El dogma de la Inmaculada Concepción de la Santísima Virgen María, proclamado oficialmente por el papa Beato Pío IX en la carta apostólica Ineffabilis Deus de 8 de diciembre de 1854, consiste en que Ella “fue preservada inmune de toda mancha de culpa original, en el primer instante de su concepción, por singular gracia y privilegio de Dios omnipotente, en atención a los méritos de Jesucristo, salvador del género humano”. Hacia el comienzo del documento, el Romano Pontífice señalaba que esta doctrina se hallaba “en vigor desde las más antiguas edades” y que, por eso, la propia Iglesia había venido proponiendo “al público culto y veneración de los fieles la Concepción de la misma Virgen […] como algo singular, maravilloso y muy distinto de los principios de los demás
hombres y perfectamente santo”. Con esto, el Papa quería recalcar el hecho de haber sido concebida sin habérsele transmitido el pecado original, heredado sin embargo por el resto de los seres humanos desde los primeros padres. Por supuesto, los fundamentos para la definición del dogma, como en la carta apostólica se recogen, se hallan en la Sagrada Escritura (en el Protoevangelio y en las “figuras de María”, tales como el arca de Noé y la zarza incombustible que vio Moisés, además de la relación Eva- María; lógicamente, gozan de peso expresiones como el saludo de San Gabriel a “la llena de gracia” y el de Santa Isabel a la “bendita entre las mujeres”) y en la Tradición de la Iglesia. A su definición no se llegó sino después de haber realizado el Papa las oportunas consultas.

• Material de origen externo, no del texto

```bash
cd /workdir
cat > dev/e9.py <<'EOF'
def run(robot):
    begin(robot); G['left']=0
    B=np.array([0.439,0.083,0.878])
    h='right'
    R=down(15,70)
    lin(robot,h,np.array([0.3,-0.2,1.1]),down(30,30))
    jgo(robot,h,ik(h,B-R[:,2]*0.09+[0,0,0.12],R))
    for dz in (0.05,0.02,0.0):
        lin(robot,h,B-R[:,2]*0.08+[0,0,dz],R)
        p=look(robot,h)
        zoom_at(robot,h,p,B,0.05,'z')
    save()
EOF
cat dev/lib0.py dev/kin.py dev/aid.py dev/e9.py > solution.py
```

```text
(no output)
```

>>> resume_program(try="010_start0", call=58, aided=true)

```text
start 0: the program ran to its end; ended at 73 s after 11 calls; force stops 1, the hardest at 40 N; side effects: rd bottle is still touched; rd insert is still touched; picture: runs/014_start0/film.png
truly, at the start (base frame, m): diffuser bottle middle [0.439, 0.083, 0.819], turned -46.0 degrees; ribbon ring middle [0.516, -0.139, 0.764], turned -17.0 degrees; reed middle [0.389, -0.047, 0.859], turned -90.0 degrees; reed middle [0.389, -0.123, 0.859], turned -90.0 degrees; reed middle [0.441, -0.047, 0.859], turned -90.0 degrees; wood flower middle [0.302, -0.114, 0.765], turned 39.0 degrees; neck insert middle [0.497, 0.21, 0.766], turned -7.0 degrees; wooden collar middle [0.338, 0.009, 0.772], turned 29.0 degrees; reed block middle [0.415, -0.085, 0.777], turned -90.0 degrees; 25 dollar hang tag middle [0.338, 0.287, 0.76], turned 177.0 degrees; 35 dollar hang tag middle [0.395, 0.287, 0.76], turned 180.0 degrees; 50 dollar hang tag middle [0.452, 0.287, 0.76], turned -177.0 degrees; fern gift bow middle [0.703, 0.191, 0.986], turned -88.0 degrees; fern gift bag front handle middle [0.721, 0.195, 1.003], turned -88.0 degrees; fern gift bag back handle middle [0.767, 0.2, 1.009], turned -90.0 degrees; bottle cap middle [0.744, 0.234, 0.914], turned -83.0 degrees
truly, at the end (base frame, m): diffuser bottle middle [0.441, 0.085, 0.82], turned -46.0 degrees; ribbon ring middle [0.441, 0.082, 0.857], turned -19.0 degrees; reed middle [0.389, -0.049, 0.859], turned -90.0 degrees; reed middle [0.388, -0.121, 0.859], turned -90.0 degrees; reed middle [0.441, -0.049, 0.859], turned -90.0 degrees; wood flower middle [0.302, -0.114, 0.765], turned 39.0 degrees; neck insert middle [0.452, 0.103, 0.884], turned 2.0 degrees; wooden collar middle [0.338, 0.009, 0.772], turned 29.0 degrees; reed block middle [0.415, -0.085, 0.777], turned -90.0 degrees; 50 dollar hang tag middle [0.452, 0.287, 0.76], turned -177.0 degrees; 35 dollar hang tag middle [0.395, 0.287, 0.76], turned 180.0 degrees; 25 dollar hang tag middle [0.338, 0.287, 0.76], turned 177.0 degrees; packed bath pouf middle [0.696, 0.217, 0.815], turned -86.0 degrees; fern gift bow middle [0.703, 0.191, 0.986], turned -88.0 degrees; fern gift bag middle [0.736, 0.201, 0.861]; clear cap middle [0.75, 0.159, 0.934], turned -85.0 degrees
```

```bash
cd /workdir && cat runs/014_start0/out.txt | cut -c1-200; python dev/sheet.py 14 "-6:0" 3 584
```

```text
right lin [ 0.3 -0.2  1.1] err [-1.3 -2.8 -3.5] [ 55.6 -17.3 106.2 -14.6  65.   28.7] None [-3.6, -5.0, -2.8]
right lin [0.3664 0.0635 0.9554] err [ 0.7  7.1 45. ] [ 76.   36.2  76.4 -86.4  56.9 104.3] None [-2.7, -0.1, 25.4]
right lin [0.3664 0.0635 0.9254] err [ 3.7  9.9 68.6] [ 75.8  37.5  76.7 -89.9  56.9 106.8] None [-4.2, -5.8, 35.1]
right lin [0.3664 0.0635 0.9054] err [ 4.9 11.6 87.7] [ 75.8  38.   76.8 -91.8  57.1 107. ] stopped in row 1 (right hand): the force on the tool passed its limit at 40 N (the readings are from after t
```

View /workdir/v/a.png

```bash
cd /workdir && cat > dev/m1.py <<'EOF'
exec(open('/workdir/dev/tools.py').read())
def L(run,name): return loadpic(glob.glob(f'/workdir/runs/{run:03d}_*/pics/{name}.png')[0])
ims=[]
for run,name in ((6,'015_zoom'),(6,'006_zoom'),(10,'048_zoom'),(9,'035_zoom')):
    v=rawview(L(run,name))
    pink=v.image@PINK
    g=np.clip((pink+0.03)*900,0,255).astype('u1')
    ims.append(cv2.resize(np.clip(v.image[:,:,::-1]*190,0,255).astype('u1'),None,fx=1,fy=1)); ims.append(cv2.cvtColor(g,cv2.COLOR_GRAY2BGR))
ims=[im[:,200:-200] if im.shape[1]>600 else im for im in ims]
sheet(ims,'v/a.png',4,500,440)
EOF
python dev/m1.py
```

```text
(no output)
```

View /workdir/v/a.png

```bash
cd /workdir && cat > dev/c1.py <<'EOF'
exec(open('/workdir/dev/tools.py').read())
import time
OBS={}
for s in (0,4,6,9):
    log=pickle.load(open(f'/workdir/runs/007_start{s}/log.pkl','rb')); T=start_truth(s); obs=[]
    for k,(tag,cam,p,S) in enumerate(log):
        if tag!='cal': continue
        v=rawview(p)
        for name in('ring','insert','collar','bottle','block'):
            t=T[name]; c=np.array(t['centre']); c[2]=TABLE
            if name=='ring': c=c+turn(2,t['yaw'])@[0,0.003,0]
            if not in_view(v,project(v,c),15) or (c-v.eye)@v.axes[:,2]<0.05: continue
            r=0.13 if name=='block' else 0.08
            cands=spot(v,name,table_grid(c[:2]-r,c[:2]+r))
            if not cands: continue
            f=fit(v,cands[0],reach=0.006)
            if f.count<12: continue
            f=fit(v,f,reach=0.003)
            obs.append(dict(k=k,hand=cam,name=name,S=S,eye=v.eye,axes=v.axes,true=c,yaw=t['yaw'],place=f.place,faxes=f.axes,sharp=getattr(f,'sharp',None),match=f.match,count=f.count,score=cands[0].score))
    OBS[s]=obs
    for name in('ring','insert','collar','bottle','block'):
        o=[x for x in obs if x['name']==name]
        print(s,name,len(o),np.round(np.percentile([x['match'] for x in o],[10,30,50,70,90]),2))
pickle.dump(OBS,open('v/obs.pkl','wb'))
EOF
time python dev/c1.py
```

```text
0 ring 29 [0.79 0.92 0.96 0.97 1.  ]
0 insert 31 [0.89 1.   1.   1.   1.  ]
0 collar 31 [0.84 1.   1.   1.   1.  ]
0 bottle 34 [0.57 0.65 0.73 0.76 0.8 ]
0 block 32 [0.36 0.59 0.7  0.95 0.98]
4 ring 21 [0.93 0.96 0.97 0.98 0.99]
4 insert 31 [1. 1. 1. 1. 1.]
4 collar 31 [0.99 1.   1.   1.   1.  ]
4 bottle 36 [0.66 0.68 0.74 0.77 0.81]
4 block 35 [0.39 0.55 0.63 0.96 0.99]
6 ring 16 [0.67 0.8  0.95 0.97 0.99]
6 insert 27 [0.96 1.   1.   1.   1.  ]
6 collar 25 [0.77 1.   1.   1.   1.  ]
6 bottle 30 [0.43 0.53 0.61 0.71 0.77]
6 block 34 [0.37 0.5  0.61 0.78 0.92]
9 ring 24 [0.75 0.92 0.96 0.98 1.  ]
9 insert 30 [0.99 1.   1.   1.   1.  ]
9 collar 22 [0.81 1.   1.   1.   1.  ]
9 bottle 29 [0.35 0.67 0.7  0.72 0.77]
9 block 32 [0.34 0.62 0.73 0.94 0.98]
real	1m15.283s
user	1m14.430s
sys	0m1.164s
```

El dogma en la reflexión de los mariólogos modernos
No deseamos prolongar en exceso el trabajo presente, pero sí resulta obligado al menos tener en cuenta las consideraciones que algunos destacados mariólogos del siglo XX han realizado en relación al dogma definido por Pío IX, concretamente en aquello que puede tocar a la cuestión que nos interesa ahora. Con el deseo de explicar los motivos de la oposición que en su día mostrase Santo Tomás de Aquino a la Concepción Inmaculada de María (que entonces no era dogma, sino “opinión piadosa” abierta al debate teológico), algunos mariólogos de la escuela dominicana han incidido en que se debe distinguir entre la “concepción activa” y la “concepción pasiva”: esto es, el dogma no se refiere propiamente a la primera, que es el acto generador de los padres, sino a la segunda, es decir, la condición de María por la unión en ella de cuerpo y alma racional, en la cual interviene Dios al infundirle ésta como principio de animación vital; aquí es donde, al comenzar a existir una nueva persona humana por la infusión del alma, habría quedado exenta del pecado original. Así lo expone, por ejemplo, B. E. Merkelbach en su Tratado
de la Santísima Virgen María Madre de Dios y Mediadora entre Dios y los hombres (Bilbao, 1954).
Asimismo, algunos estudiosos cistercienses han acogido de lleno esta distinción para justificar la postura de San Bernardo con respecto al mismo misterio mariano: por ejemplo, el P. Ailbe John Luddy en San Bernardo. El siglo XII de la Europa cristiana, (Madrid, 1963).
Por eso, los mariólogos de fundamentos tomistas han hablado además de “concepción incoada” (el feto humano) y “concepción consumada” (el feto humano ya animado por un alma racional), pero en este asunto habrán de tenerse ya muy presentes las aportaciones recientes de la Biología y las consiguientes declaraciones de la Bioética de raíces católicas, que vendrán a identificar en el tiempo ambos estadios, aunque sea posible establecer entre ellos una distinción real de orden metafísico.